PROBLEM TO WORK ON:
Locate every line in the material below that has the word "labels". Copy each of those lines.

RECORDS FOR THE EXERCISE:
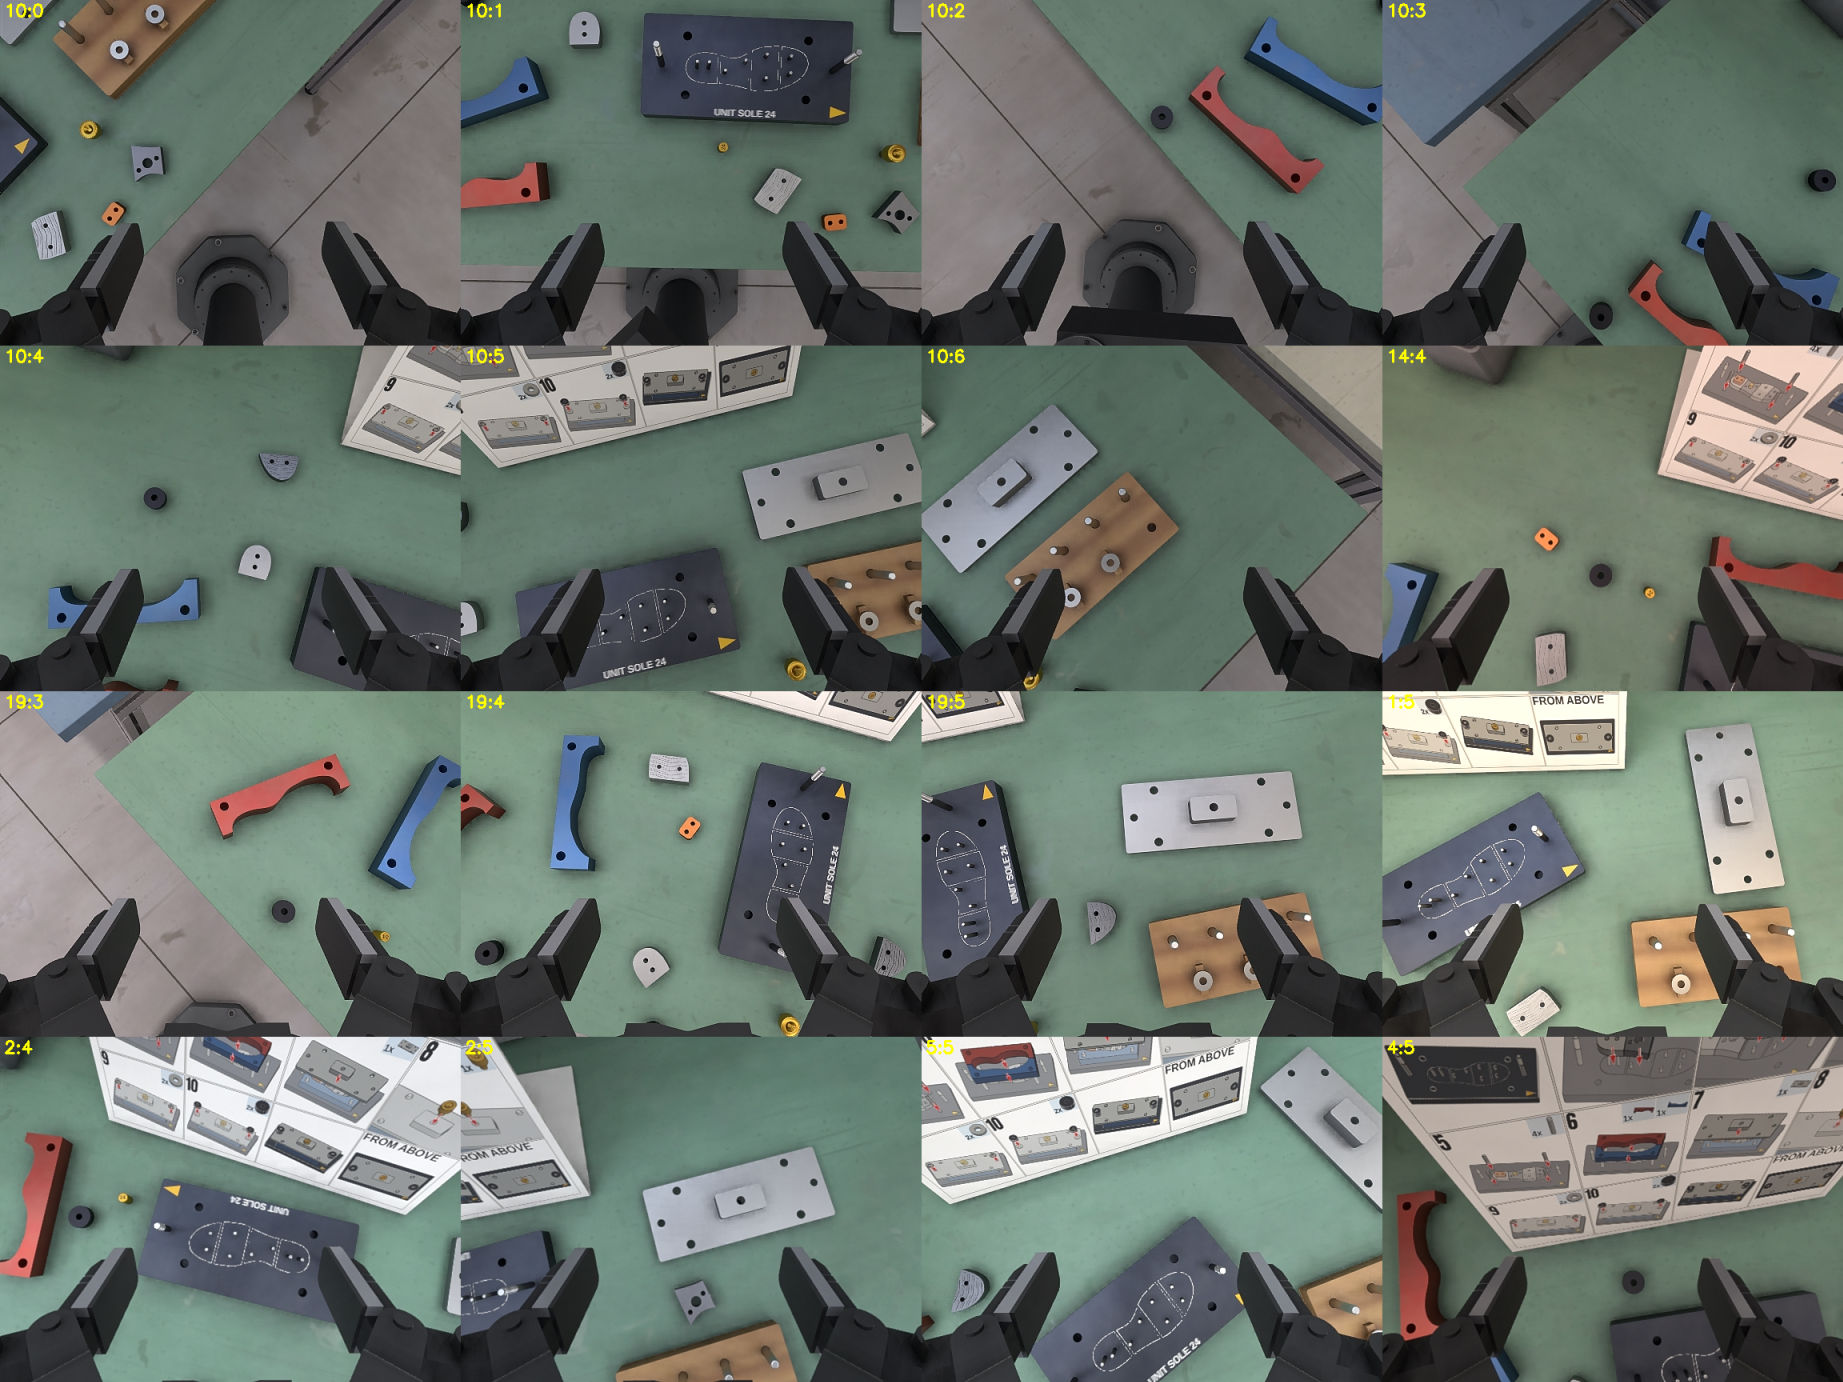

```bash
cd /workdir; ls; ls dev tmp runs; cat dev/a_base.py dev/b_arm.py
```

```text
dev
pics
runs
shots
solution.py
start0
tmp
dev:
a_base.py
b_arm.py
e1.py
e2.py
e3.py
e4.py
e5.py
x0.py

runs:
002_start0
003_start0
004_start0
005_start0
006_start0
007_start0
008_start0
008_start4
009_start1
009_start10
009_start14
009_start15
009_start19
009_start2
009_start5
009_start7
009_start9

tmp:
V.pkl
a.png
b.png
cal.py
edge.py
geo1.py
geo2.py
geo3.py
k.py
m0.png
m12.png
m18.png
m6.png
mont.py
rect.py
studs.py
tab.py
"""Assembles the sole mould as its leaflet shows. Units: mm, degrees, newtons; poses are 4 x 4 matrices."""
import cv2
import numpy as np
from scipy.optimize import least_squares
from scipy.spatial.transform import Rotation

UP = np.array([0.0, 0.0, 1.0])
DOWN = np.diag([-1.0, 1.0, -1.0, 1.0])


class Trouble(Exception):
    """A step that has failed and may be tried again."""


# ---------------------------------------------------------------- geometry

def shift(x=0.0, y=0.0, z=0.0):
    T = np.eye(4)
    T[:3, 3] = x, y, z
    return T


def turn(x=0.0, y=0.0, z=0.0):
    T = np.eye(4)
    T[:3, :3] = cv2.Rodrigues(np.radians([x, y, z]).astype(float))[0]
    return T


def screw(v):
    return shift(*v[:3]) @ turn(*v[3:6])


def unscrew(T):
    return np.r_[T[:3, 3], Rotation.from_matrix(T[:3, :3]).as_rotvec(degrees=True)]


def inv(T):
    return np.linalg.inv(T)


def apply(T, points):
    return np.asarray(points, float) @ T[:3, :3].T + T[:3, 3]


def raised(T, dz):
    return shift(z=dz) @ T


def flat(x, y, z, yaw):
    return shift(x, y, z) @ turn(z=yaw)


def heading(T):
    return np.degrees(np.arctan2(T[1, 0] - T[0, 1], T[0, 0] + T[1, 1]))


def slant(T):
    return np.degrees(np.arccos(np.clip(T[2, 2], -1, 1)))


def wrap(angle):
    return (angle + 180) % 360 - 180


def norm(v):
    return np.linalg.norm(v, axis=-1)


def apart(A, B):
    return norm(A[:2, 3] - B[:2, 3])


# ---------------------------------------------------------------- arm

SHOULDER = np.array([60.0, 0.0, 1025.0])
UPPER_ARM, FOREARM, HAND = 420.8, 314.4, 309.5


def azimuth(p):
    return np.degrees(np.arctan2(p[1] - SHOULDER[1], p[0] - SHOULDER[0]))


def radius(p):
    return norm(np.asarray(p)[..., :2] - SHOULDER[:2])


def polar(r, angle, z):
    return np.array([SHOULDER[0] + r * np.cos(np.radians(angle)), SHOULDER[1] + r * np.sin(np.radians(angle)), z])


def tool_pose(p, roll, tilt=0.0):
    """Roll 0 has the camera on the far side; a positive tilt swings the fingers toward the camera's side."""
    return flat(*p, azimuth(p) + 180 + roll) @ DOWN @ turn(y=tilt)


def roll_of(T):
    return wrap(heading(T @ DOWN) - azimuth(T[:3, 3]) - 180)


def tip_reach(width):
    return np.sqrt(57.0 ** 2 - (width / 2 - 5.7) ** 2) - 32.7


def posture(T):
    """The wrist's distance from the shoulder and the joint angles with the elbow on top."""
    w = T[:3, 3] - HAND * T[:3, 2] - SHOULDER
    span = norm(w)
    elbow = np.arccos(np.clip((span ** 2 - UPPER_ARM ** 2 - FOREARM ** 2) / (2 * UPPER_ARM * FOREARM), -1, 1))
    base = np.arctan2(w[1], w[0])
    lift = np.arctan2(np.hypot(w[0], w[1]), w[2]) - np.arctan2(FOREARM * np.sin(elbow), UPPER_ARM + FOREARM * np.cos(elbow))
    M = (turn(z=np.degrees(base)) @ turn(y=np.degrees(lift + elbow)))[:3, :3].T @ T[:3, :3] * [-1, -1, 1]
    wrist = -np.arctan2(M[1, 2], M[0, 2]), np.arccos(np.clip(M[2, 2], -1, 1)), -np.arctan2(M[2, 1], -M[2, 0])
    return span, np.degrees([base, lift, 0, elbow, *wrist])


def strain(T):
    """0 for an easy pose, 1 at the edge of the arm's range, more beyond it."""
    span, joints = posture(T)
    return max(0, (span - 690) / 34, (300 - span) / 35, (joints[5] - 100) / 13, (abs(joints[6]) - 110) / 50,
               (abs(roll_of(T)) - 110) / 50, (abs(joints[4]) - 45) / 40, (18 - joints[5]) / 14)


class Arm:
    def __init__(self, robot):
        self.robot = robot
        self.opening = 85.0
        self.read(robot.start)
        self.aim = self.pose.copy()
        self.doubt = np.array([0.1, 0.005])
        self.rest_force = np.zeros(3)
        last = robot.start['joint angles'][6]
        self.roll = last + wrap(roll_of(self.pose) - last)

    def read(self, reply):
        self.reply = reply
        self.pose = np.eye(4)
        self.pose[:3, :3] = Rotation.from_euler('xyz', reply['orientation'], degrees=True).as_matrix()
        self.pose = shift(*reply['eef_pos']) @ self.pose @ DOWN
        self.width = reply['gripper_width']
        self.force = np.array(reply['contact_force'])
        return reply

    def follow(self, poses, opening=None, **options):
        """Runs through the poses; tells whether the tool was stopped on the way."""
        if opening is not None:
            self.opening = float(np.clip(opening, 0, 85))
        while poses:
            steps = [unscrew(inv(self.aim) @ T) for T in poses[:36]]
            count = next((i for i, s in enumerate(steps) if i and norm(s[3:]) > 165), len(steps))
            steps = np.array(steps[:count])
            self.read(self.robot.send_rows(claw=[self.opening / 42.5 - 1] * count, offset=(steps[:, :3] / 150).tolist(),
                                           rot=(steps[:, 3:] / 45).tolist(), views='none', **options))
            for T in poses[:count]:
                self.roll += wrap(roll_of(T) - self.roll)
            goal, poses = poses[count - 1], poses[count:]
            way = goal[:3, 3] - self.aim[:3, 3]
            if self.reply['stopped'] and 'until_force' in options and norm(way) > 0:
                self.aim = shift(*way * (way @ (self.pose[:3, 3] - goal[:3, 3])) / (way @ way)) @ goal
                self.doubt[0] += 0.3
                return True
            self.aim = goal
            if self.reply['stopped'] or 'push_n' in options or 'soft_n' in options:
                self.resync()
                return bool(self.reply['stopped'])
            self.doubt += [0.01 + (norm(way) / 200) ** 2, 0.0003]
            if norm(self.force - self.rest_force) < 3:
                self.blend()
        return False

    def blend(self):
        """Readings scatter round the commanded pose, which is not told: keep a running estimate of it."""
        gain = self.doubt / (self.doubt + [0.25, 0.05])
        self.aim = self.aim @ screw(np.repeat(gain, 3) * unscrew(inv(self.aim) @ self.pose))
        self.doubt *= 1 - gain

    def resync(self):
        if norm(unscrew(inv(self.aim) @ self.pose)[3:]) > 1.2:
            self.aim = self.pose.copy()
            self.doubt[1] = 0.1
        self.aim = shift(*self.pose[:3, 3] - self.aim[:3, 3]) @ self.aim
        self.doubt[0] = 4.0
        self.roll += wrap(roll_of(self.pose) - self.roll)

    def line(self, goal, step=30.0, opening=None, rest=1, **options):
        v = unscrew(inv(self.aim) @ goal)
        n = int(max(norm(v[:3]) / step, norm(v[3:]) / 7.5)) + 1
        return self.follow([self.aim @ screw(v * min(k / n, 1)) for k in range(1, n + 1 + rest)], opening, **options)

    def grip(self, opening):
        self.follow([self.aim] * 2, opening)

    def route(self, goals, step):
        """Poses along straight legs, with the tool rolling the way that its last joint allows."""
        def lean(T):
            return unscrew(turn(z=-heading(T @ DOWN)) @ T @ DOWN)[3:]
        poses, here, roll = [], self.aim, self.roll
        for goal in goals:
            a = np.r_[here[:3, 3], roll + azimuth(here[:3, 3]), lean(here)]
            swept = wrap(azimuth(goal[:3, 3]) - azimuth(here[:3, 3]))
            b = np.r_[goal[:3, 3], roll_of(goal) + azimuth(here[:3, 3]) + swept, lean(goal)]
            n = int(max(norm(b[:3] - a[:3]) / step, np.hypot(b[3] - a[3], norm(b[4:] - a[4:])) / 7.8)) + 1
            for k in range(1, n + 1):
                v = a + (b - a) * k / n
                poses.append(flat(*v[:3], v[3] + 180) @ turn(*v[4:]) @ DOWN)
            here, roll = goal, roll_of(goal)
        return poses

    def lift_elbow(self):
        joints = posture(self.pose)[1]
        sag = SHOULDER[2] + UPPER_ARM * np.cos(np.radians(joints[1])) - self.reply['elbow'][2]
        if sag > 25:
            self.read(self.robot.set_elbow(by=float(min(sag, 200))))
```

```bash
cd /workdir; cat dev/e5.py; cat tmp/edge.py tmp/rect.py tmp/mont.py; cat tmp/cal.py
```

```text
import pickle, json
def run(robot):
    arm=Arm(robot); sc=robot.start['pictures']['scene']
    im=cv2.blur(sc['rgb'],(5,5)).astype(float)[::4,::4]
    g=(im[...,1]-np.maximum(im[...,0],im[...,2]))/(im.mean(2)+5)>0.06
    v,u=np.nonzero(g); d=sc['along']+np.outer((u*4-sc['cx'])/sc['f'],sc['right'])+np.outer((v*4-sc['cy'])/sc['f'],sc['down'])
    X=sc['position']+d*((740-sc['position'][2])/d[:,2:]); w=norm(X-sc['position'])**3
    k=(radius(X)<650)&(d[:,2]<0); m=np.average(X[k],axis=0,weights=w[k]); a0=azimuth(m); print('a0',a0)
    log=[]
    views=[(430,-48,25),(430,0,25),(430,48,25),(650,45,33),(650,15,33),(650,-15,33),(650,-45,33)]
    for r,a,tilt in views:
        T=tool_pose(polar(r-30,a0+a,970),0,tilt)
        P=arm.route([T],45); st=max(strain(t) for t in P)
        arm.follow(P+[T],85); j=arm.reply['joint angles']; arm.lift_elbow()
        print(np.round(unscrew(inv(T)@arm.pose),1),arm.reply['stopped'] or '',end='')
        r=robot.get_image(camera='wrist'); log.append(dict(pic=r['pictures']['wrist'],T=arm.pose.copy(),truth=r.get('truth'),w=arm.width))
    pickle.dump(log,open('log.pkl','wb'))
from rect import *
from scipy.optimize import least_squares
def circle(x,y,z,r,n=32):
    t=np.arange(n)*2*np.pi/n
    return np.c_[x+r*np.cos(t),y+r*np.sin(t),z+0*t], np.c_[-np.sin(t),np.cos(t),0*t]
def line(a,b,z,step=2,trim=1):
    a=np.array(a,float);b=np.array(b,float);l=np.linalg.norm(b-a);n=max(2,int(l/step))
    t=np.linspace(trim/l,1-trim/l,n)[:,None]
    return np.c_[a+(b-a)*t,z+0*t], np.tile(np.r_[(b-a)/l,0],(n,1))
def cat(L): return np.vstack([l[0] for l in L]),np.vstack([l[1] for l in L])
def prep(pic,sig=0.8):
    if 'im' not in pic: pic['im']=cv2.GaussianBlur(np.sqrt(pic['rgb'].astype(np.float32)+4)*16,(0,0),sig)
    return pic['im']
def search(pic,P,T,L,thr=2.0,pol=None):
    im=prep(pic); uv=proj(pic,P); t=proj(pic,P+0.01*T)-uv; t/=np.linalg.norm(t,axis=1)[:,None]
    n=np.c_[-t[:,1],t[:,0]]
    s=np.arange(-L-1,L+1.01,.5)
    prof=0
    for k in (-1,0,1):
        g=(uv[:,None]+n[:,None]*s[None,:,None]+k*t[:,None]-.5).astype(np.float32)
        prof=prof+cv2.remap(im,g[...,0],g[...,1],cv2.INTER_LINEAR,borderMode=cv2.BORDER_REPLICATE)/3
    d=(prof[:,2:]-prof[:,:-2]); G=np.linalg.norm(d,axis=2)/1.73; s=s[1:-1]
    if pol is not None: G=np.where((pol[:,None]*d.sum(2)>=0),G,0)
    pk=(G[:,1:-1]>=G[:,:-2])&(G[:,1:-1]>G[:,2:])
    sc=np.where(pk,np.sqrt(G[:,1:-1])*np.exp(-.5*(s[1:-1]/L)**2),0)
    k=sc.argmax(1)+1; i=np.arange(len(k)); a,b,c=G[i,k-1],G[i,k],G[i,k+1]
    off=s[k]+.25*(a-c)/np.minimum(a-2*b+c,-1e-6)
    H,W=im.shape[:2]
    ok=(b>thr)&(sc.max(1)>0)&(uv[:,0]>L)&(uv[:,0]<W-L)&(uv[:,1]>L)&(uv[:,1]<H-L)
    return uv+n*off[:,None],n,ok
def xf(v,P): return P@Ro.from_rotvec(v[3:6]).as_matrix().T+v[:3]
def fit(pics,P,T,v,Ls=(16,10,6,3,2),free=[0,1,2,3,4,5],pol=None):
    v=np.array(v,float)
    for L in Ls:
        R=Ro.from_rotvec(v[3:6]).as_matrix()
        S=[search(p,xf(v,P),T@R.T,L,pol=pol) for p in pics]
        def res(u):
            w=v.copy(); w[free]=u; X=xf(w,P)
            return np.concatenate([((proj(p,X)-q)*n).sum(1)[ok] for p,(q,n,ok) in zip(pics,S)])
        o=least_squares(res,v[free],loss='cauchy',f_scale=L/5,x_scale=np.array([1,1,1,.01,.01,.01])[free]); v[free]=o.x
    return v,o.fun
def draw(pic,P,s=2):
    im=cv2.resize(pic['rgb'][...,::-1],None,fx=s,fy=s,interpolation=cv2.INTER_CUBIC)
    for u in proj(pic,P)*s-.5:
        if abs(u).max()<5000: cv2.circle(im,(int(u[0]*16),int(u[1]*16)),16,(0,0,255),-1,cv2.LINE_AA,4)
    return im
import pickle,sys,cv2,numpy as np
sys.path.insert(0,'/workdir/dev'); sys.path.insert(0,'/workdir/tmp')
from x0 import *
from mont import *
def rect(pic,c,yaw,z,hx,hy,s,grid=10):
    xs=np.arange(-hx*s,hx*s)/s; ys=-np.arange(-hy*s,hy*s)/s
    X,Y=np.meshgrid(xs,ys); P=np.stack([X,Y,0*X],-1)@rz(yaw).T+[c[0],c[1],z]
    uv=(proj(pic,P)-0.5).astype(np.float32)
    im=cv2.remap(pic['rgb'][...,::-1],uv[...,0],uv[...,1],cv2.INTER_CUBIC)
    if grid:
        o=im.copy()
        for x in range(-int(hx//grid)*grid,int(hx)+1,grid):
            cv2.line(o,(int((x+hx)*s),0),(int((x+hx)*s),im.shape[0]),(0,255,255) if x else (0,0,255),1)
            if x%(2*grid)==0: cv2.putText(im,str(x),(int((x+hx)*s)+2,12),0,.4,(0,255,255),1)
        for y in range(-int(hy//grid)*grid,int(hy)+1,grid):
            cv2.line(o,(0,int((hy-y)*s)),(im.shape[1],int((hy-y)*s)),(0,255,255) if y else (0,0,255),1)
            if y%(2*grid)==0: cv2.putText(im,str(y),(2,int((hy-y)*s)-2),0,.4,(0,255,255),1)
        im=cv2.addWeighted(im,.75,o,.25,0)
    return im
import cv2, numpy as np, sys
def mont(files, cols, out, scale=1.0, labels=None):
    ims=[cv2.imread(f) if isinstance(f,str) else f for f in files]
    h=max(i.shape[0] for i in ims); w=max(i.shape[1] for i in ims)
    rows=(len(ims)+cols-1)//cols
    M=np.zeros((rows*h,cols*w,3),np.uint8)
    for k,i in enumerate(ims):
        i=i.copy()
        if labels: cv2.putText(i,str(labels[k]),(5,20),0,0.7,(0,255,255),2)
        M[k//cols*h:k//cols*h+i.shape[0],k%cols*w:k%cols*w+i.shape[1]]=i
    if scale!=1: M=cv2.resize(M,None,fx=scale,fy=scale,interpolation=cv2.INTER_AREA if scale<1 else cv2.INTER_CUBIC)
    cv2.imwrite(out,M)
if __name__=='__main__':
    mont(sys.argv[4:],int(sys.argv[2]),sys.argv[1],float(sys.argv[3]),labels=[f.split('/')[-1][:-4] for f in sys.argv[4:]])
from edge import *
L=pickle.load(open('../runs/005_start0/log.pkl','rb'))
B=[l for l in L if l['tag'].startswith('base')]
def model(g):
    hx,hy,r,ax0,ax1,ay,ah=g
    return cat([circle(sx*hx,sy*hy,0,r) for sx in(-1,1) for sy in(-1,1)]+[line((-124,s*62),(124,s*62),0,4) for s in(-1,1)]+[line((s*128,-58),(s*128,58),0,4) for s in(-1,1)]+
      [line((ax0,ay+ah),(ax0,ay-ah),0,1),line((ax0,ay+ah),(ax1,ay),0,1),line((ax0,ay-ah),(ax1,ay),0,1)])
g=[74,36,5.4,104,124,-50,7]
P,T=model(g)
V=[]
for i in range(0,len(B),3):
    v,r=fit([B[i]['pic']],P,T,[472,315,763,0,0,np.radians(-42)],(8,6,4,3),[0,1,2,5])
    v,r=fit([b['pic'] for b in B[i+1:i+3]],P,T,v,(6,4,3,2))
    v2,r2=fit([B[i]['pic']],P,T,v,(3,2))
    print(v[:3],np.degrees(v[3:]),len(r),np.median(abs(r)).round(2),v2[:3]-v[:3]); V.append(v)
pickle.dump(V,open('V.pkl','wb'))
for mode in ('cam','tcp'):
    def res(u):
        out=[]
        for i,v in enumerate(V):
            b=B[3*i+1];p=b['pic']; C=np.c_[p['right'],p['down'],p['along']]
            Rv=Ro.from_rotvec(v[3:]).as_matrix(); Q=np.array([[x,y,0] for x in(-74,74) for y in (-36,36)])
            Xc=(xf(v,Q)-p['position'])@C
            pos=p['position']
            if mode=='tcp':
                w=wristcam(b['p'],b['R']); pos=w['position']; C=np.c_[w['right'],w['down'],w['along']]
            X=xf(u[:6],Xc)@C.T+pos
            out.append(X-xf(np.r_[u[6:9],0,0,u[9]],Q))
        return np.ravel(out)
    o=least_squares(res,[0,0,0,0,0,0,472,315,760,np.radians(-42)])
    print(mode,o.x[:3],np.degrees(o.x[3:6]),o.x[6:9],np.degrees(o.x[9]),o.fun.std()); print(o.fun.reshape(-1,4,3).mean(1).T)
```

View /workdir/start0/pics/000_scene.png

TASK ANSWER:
def mont(files, cols, out, scale=1.0, labels=None):
        if labels: cv2.putText(i,str(labels[k]),(5,20),0,0.7,(0,255,255),2)
    mont(sys.argv[4:],int(sys.argv[2]),sys.argv[1],float(sys.argv[3]),labels=[f.split('/')[-1][:-4] for f in sys.argv[4:]])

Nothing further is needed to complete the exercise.